Court Opinion

ID: 7038589
Source: CourtListenerOpinion
Date Created: 2022-07-24 06:48:01.367994+00
Date Added: 2024-06-11T16:11:15.120806
License: Public Domain

Worden, J.
This was an action by the appellee against the appellant. The complaint charges, that in January, 1868, a railroad corporation known as the Chicago, Columbus, and Indiana Central Railway Company, by her locomotive and cars, ran upon and killed a horse of the plaintiff, in said county of Lake, at a point where the road was not fenced; that after the horse was killed, said last named company consolidated with another railway company, and is now managed and controlled by and under the company name of the Pittsburgh, Cincinnati, and St. Louis Railway Company.
The general denial was pleaded, and the cause was tried by the court, resulting in a finding and judgment for the plaintiff -a motion for a new trial being overruled.
E. Walker, for appellant.
The evidence clearly enough shows the killing of the horse by the Chicago, Columbus, and Indiana Central Railway Company, in the county mentioned, at a point where her road was not fenced; but it entirely fails to show the consolidation charged.
It shows, on the contrary, that the defendant is the lessee of the road-bed, rolling machinery, effects, and franchises of the Chicago, Columbus, and Indiana Central Railway Company, and is running and operating the same. The horse was killed before the making of the lease, and while the road was being operated by the lessor.
Under these circumstances the finding cannot be sustained.
Besides the variance between the proof and the allegation in respect to the relation of one company to the other, which perhaps might have been amended belowand be deemed amended here, were there no other objection to the recovery, there is the fatal objection that the proof does not make a case that fixes any liability upon the defendant.

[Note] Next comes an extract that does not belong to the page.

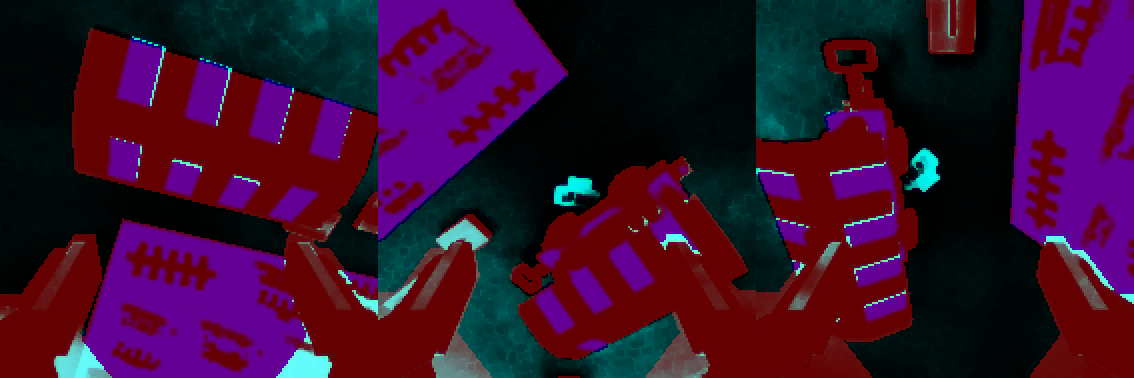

On general principles of law, the defendant cannot, by taking a lease of the road-bed, machinery, franchises and effects of the Chicago, Columbus, and Indiana Central Railway Company, become liable for the torts of the latter company committed before the lease. Nor do we think the statute on the subject of killing animals by railroad companies (3 Ind. Stat. 413) fixes upon the lessee any liability for animals killed by the lessor before the execution of the lease.
The judgment below is reversed, with costs, and the cause remanded for a new trial.